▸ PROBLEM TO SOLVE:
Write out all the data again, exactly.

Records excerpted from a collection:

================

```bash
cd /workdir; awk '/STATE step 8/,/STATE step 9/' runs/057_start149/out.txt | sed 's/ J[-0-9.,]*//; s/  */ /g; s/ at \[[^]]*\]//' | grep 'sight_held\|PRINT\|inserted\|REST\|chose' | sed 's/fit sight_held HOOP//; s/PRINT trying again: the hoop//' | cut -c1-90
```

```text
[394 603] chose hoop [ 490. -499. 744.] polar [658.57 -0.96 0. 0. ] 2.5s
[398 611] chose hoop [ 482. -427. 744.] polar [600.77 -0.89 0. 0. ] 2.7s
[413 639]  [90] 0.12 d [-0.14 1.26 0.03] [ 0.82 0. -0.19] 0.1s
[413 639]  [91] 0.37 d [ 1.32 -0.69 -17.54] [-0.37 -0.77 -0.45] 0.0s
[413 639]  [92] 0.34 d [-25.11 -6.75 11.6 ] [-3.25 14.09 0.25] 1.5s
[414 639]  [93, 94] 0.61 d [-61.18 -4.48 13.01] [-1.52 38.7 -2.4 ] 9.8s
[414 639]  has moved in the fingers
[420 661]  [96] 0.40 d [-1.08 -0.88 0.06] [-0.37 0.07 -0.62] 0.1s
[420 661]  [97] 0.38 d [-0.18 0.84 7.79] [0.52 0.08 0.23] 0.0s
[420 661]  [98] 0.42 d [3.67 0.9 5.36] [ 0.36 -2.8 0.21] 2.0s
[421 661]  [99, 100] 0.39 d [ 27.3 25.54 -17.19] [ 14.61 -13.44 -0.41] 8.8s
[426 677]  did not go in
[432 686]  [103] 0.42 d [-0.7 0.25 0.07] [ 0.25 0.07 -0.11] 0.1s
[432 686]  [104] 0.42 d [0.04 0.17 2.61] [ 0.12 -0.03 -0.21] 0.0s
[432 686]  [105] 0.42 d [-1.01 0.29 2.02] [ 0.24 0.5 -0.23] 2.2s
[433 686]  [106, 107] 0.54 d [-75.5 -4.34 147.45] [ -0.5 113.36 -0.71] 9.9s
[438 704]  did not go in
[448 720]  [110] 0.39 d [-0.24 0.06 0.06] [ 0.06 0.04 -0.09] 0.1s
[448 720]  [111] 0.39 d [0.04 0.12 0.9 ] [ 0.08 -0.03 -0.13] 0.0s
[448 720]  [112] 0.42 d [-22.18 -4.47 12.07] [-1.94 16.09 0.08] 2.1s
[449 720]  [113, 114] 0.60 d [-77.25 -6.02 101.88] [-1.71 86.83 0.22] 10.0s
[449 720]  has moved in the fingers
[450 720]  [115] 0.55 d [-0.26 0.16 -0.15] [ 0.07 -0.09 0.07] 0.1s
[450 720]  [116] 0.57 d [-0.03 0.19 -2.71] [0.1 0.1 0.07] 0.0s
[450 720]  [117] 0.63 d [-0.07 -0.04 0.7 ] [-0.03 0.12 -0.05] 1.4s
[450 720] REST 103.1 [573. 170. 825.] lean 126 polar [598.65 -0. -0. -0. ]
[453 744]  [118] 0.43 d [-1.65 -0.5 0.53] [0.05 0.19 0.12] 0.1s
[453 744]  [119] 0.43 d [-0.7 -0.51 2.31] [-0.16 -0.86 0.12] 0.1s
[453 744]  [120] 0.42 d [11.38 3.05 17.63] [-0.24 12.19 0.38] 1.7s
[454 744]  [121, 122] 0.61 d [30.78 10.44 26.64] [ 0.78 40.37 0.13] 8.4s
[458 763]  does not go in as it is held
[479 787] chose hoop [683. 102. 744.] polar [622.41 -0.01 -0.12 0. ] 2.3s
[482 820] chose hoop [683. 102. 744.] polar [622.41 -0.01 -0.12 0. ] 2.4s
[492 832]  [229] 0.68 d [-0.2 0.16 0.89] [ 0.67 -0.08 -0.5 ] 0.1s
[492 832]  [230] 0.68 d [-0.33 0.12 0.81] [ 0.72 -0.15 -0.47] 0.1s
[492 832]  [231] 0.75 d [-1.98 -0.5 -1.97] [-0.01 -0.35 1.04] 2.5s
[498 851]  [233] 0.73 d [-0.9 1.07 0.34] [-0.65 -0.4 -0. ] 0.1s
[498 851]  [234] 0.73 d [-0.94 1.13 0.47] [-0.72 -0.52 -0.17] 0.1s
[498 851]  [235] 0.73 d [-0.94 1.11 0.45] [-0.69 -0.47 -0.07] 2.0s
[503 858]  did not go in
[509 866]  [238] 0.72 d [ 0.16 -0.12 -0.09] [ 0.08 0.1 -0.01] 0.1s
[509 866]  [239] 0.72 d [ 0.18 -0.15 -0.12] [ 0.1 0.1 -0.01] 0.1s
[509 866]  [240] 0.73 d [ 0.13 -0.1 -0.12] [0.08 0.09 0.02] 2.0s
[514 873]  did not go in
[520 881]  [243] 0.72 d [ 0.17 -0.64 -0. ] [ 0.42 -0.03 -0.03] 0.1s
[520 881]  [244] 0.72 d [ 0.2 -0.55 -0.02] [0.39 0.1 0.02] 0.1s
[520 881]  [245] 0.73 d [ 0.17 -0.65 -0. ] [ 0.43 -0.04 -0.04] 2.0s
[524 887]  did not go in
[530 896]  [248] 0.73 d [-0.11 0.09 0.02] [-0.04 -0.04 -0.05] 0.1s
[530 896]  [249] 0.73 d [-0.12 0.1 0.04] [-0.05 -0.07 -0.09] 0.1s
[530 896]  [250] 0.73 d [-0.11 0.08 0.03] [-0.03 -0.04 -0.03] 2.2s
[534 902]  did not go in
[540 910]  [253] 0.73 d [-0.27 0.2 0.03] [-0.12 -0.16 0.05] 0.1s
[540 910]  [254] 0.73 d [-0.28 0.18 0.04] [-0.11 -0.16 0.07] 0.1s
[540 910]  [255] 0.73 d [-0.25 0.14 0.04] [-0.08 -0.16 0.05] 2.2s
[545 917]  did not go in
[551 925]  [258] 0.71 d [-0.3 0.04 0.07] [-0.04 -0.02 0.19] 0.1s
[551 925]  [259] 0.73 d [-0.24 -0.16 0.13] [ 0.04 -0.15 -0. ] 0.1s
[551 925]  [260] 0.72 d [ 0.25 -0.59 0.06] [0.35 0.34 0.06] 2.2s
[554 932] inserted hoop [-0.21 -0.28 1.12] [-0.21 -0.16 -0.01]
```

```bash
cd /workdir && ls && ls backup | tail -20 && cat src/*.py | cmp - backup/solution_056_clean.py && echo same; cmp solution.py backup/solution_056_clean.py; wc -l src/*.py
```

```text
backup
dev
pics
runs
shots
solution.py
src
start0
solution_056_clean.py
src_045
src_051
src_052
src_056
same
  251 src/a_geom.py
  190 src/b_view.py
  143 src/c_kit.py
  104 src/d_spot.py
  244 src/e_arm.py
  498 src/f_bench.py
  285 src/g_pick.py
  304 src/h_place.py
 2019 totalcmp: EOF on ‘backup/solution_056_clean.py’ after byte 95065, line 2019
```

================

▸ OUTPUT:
```bash
cd /workdir; awk '/STATE step 8/,/STATE step 9/' runs/057_start149/out.txt | sed 's/ J[-0-9.,]*//; s/  */ /g; s/ at \[[^]]*\]//' | grep 'sight_held\|PRINT\|inserted\|REST\|chose' | sed 's/fit sight_held HOOP//; s/PRINT trying again: the hoop//' | cut -c1-90
```

```text
[394 603] chose hoop [ 490. -499. 744.] polar [658.57 -0.96 0. 0. ] 2.5s
[398 611] chose hoop [ 482. -427. 744.] polar [600.77 -0.89 0. 0. ] 2.7s
[413 639]  [90] 0.12 d [-0.14 1.26 0.03] [ 0.82 0. -0.19] 0.1s
[413 639]  [91] 0.37 d [ 1.32 -0.69 -17.54] [-0.37 -0.77 -0.45] 0.0s
[413 639]  [92] 0.34 d [-25.11 -6.75 11.6 ] [-3.25 14.09 0.25] 1.5s
[414 639]  [93, 94] 0.61 d [-61.18 -4.48 13.01] [-1.52 38.7 -2.4 ] 9.8s
[414 639]  has moved in the fingers
[420 661]  [96] 0.40 d [-1.08 -0.88 0.06] [-0.37 0.07 -0.62] 0.1s
[420 661]  [97] 0.38 d [-0.18 0.84 7.79] [0.52 0.08 0.23] 0.0s
[420 661]  [98] 0.42 d [3.67 0.9 5.36] [ 0.36 -2.8 0.21] 2.0s
[421 661]  [99, 100] 0.39 d [ 27.3 25.54 -17.19] [ 14.61 -13.44 -0.41] 8.8s
[426 677]  did not go in
[432 686]  [103] 0.42 d [-0.7 0.25 0.07] [ 0.25 0.07 -0.11] 0.1s
[432 686]  [104] 0.42 d [0.04 0.17 2.61] [ 0.12 -0.03 -0.21] 0.0s
[432 686]  [105] 0.42 d [-1.01 0.29 2.02] [ 0.24 0.5 -0.23] 2.2s
[433 686]  [106, 107] 0.54 d [-75.5 -4.34 147.45] [ -0.5 113.36 -0.71] 9.9s
[438 704]  did not go in
[448 720]  [110] 0.39 d [-0.24 0.06 0.06] [ 0.06 0.04 -0.09] 0.1s
[448 720]  [111] 0.39 d [0.04 0.12 0.9 ] [ 0.08 -0.03 -0.13] 0.0s
[448 720]  [112] 0.42 d [-22.18 -4.47 12.07] [-1.94 16.09 0.08] 2.1s
[449 720]  [113, 114] 0.60 d [-77.25 -6.02 101.88] [-1.71 86.83 0.22] 10.0s
[449 720]  has moved in the fingers
[450 720]  [115] 0.55 d [-0.26 0.16 -0.15] [ 0.07 -0.09 0.07] 0.1s
[450 720]  [116] 0.57 d [-0.03 0.19 -2.71] [0.1 0.1 0.07] 0.0s
[450 720]  [117] 0.63 d [-0.07 -0.04 0.7 ] [-0.03 0.12 -0.05] 1.4s
[450 720] REST 103.1 [573. 170. 825.] lean 126 polar [598.65 -0. -0. -0. ]
[453 744]  [118] 0.43 d [-1.65 -0.5 0.53] [0.05 0.19 0.12] 0.1s
[453 744]  [119] 0.43 d [-0.7 -0.51 2.31] [-0.16 -0.86 0.12] 0.1s
[453 744]  [120] 0.42 d [11.38 3.05 17.63] [-0.24 12.19 0.38] 1.7s
[454 744]  [121, 122] 0.61 d [30.78 10.44 26.64] [ 0.78 40.37 0.13] 8.4s
[458 763]  does not go in as it is held
[479 787] chose hoop [683. 102. 744.] polar [622.41 -0.01 -0.12 0. ] 2.3s
[482 820] chose hoop [683. 102. 744.] polar [622.41 -0.01 -0.12 0. ] 2.4s
[492 832]  [229] 0.68 d [-0.2 0.16 0.89] [ 0.67 -0.08 -0.5 ] 0.1s
[492 832]  [230] 0.68 d [-0.33 0.12 0.81] [ 0.72 -0.15 -0.47] 0.1s
[492 832]  [231] 0.75 d [-1.98 -0.5 -1.97] [-0.01 -0.35 1.04] 2.5s
[498 851]  [233] 0.73 d [-0.9 1.07 0.34] [-0.65 -0.4 -0. ] 0.1s
[498 851]  [234] 0.73 d [-0.94 1.13 0.47] [-0.72 -0.52 -0.17] 0.1s
[498 851]  [235] 0.73 d [-0.94 1.11 0.45] [-0.69 -0.47 -0.07] 2.0s
[503 858]  did not go in
[509 866]  [238] 0.72 d [ 0.16 -0.12 -0.09] [ 0.08 0.1 -0.01] 0.1s
[509 866]  [239] 0.72 d [ 0.18 -0.15 -0.12] [ 0.1 0.1 -0.01] 0.1s
[509 866]  [240] 0.73 d [ 0.13 -0.1 -0.12] [0.08 0.09 0.02] 2.0s
[514 873]  did not go in
[520 881]  [243] 0.72 d [ 0.17 -0.64 -0. ] [ 0.42 -0.03 -0.03] 0.1s
[520 881]  [244] 0.72 d [ 0.2 -0.55 -0.02] [0.39 0.1 0.02] 0.1s
[520 881]  [245] 0.73 d [ 0.17 -0.65 -0. ] [ 0.43 -0.04 -0.04] 2.0s
[524 887]  did not go in
[530 896]  [248] 0.73 d [-0.11 0.09 0.02] [-0.04 -0.04 -0.05] 0.1s
[530 896]  [249] 0.73 d [-0.12 0.1 0.04] [-0.05 -0.07 -0.09] 0.1s
[530 896]  [250] 0.73 d [-0.11 0.08 0.03] [-0.03 -0.04 -0.03] 2.2s
[534 902]  did not go in
[540 910]  [253] 0.73 d [-0.27 0.2 0.03] [-0.12 -0.16 0.05] 0.1s
[540 910]  [254] 0.73 d [-0.28 0.18 0.04] [-0.11 -0.16 0.07] 0.1s
[540 910]  [255] 0.73 d [-0.25 0.14 0.04] [-0.08 -0.16 0.05] 2.2s
[545 917]  did not go in
[551 925]  [258] 0.71 d [-0.3 0.04 0.07] [-0.04 -0.02 0.19] 0.1s
[551 925]  [259] 0.73 d [-0.24 -0.16 0.13] [ 0.04 -0.15 -0. ] 0.1s
[551 925]  [260] 0.72 d [ 0.25 -0.59 0.06] [0.35 0.34 0.06] 2.2s
[554 932] inserted hoop [-0.21 -0.28 1.12] [-0.21 -0.16 -0.01]
```

```bash
cd /workdir && ls && ls backup | tail -20 && cat src/*.py | cmp - backup/solution_056_clean.py && echo same; cmp solution.py backup/solution_056_clean.py; wc -l src/*.py
```

```text
backup
dev
pics
runs
shots
solution.py
src
start0
solution_056_clean.py
src_045
src_051
src_052
src_056
same
  251 src/a_geom.py
  190 src/b_view.py
  143 src/c_kit.py
  104 src/d_spot.py
  244 src/e_arm.py
  498 src/f_bench.py
  285 src/g_pick.py
  304 src/h_place.py
 2019 totalcmp: EOF on ‘backup/solution_056_clean.py’ after byte 95065, line 2019
```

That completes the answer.